The common noun "fate" redirects here. If that is what you are seeking, please see destiny or, in Christian contexts, predestination. In Greek mythology, the white-robed Moirae or Moerae (the Three Fates) were the personifications of destiny (Roman equivalent: Parcae). They controlled the fate of every mortal and immortal from birth to death (and beyond). Even the gods feared the Moirae. Zeus himself may be subject to their power, as the Pythian priestess at Delphi once confessed.

The three Moirae were Clotho, Lachesis and Atropos (Nona ("ninth"), Decima, Morta in Roman mythology). They controlled the metaphorical thread of life for every person.

  • Clotho ("spinner") spun the thread of life from her distaff onto her spindle. Her Roman equivalent was Nona (the 'Ninth'), who was originally a goddess called upon in the ninth month of pregnancy.

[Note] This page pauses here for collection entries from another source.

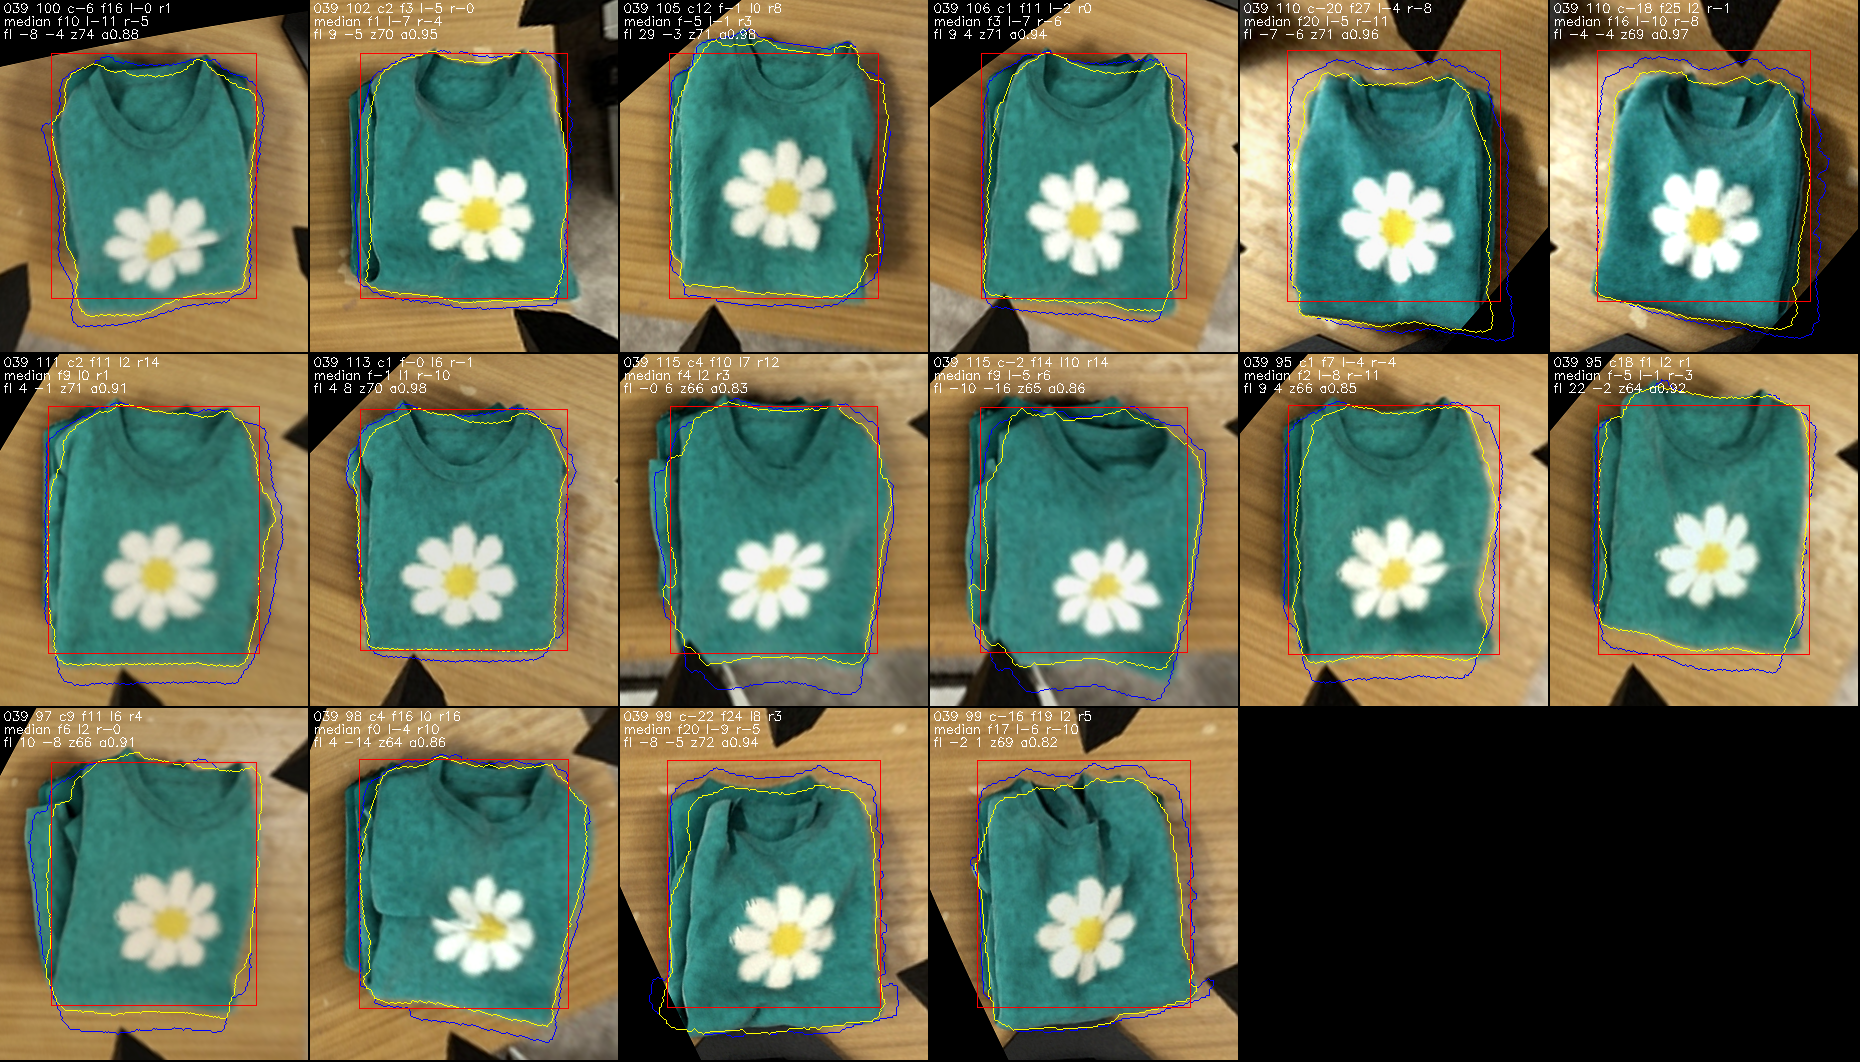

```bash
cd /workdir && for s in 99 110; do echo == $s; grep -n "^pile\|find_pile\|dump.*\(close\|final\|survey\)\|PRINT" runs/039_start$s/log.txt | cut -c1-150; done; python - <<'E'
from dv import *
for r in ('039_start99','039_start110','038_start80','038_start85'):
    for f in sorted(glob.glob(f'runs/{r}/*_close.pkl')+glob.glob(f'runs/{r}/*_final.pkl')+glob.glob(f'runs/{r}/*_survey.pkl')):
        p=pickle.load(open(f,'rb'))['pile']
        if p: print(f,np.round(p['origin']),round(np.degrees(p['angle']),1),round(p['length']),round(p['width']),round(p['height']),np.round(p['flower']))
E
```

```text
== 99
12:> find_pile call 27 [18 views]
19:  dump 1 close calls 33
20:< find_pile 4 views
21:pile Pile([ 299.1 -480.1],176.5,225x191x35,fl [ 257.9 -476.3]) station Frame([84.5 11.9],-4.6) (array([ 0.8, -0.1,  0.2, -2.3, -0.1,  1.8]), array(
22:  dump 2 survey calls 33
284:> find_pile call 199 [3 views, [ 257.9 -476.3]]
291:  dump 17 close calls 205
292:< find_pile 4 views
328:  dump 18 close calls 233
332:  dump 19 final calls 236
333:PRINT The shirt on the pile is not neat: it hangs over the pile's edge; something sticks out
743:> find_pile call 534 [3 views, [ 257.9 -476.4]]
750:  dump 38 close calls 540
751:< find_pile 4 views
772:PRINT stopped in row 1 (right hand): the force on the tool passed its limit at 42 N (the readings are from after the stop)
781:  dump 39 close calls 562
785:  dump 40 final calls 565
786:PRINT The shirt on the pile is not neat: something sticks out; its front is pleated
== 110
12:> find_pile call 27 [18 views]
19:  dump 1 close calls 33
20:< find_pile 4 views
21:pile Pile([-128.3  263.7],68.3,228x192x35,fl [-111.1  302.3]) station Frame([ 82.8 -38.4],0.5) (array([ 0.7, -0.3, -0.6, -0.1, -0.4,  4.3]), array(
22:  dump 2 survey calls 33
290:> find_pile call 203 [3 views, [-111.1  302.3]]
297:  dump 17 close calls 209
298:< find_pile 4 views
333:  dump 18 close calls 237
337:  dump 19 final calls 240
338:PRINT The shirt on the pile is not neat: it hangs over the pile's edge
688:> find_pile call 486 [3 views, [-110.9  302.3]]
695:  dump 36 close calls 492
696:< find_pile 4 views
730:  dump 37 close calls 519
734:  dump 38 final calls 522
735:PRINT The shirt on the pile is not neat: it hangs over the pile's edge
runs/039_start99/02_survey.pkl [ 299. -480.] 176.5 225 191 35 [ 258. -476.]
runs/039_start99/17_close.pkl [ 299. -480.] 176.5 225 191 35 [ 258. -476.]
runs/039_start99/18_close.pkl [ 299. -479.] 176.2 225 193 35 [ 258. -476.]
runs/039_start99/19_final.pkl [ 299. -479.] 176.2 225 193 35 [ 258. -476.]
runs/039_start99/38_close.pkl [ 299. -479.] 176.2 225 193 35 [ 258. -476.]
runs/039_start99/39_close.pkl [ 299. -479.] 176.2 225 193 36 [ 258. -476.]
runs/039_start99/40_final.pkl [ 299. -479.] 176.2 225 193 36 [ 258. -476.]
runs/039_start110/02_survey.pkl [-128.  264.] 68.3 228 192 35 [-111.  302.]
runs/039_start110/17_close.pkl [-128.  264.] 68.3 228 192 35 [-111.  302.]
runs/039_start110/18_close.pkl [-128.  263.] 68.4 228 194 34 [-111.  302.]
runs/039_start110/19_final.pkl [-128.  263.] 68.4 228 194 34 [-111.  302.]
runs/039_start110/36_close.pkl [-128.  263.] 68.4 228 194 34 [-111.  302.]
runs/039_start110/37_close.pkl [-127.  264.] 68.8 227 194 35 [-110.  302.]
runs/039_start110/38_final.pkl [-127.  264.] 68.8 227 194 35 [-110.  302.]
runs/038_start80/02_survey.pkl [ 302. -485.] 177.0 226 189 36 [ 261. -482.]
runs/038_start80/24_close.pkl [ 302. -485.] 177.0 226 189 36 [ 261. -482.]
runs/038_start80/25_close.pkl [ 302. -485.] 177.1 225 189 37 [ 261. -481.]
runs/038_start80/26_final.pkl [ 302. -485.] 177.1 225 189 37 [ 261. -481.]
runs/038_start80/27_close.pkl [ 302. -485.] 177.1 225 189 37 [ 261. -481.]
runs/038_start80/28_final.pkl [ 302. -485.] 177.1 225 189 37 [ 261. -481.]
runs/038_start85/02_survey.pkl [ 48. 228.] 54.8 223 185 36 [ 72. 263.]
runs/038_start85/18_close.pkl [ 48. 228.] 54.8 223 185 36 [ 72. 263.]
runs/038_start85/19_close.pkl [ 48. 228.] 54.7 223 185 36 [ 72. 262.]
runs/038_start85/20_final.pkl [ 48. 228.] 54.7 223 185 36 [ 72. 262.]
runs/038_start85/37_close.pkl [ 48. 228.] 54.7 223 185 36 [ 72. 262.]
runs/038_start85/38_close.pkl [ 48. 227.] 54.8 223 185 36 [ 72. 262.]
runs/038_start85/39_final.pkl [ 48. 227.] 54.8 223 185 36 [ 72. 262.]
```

  • Lachesis ("alotter" or drawer of lots) measured the thread of life with her rod, thereby determining how long people, animals and deities existed. Her Roman equivalent was Decima (the 'Tenth').
  • Atropos ("inexorable" or "inevitable") was the cutter of the thread of life. She chose the manner of a person's death. When she cut the thread with "her abhorred shears", someone on earth died. Her Roman equivalent was Morta ('Death').
In earlier times, the 'spinning-goddess' of Fate was not invariably multiplied into three. Numbers were not so rigidly fixed in the Iliad (xxiv.209), where Homer may speak generally of the Moera, who spins the thread of life for men at their birth or, earlier in the same book (line 49), of several Moerae; and in the Odyssey (vii.197) there is a reference to the Klothes, or Spinners. At Delphi, only two Fates were revered: of Birth and Death.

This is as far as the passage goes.